Für Miteinander der Religionen und Nationen

Harsewinkel (amu). Yusuf Öz (64) wurde 1950 in Enhil in der Türkei geboren. Aufgrund der kriegerischen Auseinandersetzungen im Kurdengebiet floh er in den Libanon, wo er das Abitur machte. 1973 kam er nach Deutschland und studierte katholische Religion sowie Maschinenbau. Zunächst arbeitete er als Ingenieur. Von 1988 bis zum Eintritt in die Altersteilzeit 2012 war er als Angestellter des Caritasverbands Warendorf für die Sozialberatung und Betreuung von Menschen mit Migrationshintergrund in Harsewinkel zuständig.

Die Integration der Zuwanderer, insbesondere der syrisch-orthodoxen Christen, liegt Yusuf Öz seit jeher am Herzen. Besonders hervorzuheben ist sein Einsatz im Wohngebiet Dammanns Hof. Dort lebten ethnische und religiöse Gruppen Tür an Tür, die in ihren Heimatländern verfeindet waren – muslimische Kurden und Türken sowie christliche Aramäer. Hinzu kamen die Aussiedler. Als die Konflikte auszuufern drohten, wurde Öz gemeinsam mit anderen aktiv. 1991 gehörte er zu den Gründern des Arbeitskreises Gemeinwesenarbeit Dammanns Hof, der außer Sozialarbeit und einer Aufwertung der Wohnqualität auch ein friedvolles Miteinander erreichen wollte. Öz überzeugte die Skeptiker vom Bau eines Gemeinschaftshauses und der Bildung einer Bewohnervertretung.

Nicht nur für die Migranten, sondern auch für die Stadtverwaltung und die Politik wurde Öz Ansprechpartner in Integrationsangelegenheiten. Weil er mehrere Sprachen beherrscht, ist er außerdem als Übersetzer für den Kreis Gütersloh tätig.
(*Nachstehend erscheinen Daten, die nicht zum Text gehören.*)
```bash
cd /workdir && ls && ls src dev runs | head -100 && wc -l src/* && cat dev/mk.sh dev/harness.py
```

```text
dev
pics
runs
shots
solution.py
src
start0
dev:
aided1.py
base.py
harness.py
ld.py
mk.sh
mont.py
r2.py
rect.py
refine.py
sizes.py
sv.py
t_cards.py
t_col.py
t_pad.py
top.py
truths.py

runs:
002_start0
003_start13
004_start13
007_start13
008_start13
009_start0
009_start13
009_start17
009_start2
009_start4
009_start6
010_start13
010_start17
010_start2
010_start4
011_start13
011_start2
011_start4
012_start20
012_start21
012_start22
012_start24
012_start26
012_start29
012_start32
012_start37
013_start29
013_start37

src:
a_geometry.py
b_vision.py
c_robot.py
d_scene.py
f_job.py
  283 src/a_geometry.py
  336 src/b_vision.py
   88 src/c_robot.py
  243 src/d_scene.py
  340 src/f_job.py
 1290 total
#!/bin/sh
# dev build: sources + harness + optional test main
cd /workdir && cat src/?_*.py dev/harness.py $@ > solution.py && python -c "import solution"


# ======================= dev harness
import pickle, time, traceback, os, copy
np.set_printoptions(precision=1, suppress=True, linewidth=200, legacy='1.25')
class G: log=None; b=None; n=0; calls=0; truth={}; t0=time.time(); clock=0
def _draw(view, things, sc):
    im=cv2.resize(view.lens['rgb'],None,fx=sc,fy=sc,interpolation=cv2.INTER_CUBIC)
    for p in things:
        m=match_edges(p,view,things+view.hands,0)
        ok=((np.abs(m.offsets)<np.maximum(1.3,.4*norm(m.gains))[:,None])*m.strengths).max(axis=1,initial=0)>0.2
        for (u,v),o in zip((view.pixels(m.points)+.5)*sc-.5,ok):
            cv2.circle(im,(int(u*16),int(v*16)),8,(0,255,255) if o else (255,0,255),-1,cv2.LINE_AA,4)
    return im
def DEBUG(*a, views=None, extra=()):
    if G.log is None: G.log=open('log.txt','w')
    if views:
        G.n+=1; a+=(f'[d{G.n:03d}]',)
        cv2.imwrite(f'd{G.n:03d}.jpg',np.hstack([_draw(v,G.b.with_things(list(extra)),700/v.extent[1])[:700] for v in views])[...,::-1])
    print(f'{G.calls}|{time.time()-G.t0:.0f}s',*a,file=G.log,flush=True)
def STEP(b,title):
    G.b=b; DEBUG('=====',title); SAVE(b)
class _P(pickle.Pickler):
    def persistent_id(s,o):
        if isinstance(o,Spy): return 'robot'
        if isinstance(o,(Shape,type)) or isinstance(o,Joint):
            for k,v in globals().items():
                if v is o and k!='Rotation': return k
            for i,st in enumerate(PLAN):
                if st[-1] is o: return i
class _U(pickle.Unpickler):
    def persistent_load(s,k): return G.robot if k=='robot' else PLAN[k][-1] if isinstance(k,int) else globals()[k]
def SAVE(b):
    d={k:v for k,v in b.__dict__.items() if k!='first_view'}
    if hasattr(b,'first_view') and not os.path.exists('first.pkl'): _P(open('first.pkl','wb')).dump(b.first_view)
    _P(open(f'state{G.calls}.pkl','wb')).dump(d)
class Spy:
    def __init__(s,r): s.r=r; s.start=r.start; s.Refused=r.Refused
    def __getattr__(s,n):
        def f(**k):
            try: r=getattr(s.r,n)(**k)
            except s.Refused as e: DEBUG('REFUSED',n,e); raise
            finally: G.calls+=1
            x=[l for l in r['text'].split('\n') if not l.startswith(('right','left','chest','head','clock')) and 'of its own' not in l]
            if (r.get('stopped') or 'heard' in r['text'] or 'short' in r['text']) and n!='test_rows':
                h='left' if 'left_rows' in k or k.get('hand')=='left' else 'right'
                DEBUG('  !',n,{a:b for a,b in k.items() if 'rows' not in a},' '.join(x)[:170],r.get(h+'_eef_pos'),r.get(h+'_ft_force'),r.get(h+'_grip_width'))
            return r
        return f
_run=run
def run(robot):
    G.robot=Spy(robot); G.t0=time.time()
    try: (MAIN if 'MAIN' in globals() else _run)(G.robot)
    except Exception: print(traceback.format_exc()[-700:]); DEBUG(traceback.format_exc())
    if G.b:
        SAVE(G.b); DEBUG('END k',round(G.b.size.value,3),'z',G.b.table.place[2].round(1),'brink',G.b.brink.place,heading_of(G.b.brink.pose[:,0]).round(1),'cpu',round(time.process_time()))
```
Außerordentlich engagiert wirkte Yusuf Öz auch im interreligiösen Dialog. Er initiierte den „Gottesdienst der Nationen“, der jedes Jahr am Pfingstmontag unter Beteiligung aller christlichen Konfessionen stattfindet. Maßgeblich verantwortlich war er für die Kooperation der christlichen Kirchen in Harsewinkel unter dem Siegel der 2012 verabschiedeten Charta Oecumenica. Auch der Dialog zwischen Christen und Muslimen in Harsewinkel war ihm stets ein wichtiges Anliegen. So initiierte er das Projekt „Kulinarische Reise“. Seit 2007 ist er Mitglied des Vorstands der syrisch-orthodoxen Gemeinde Mor Augin in Harsewinkel, der 800 Menschen angehören. Federführend war Yusuf Öz 1985 an der Gründung des Bundesverbands der Aramäer in Deutschland beteiligt, in dessen Vorstand er viele Jahre aktiv war. Öz ist verheiratet und Vater von fünf Kindern.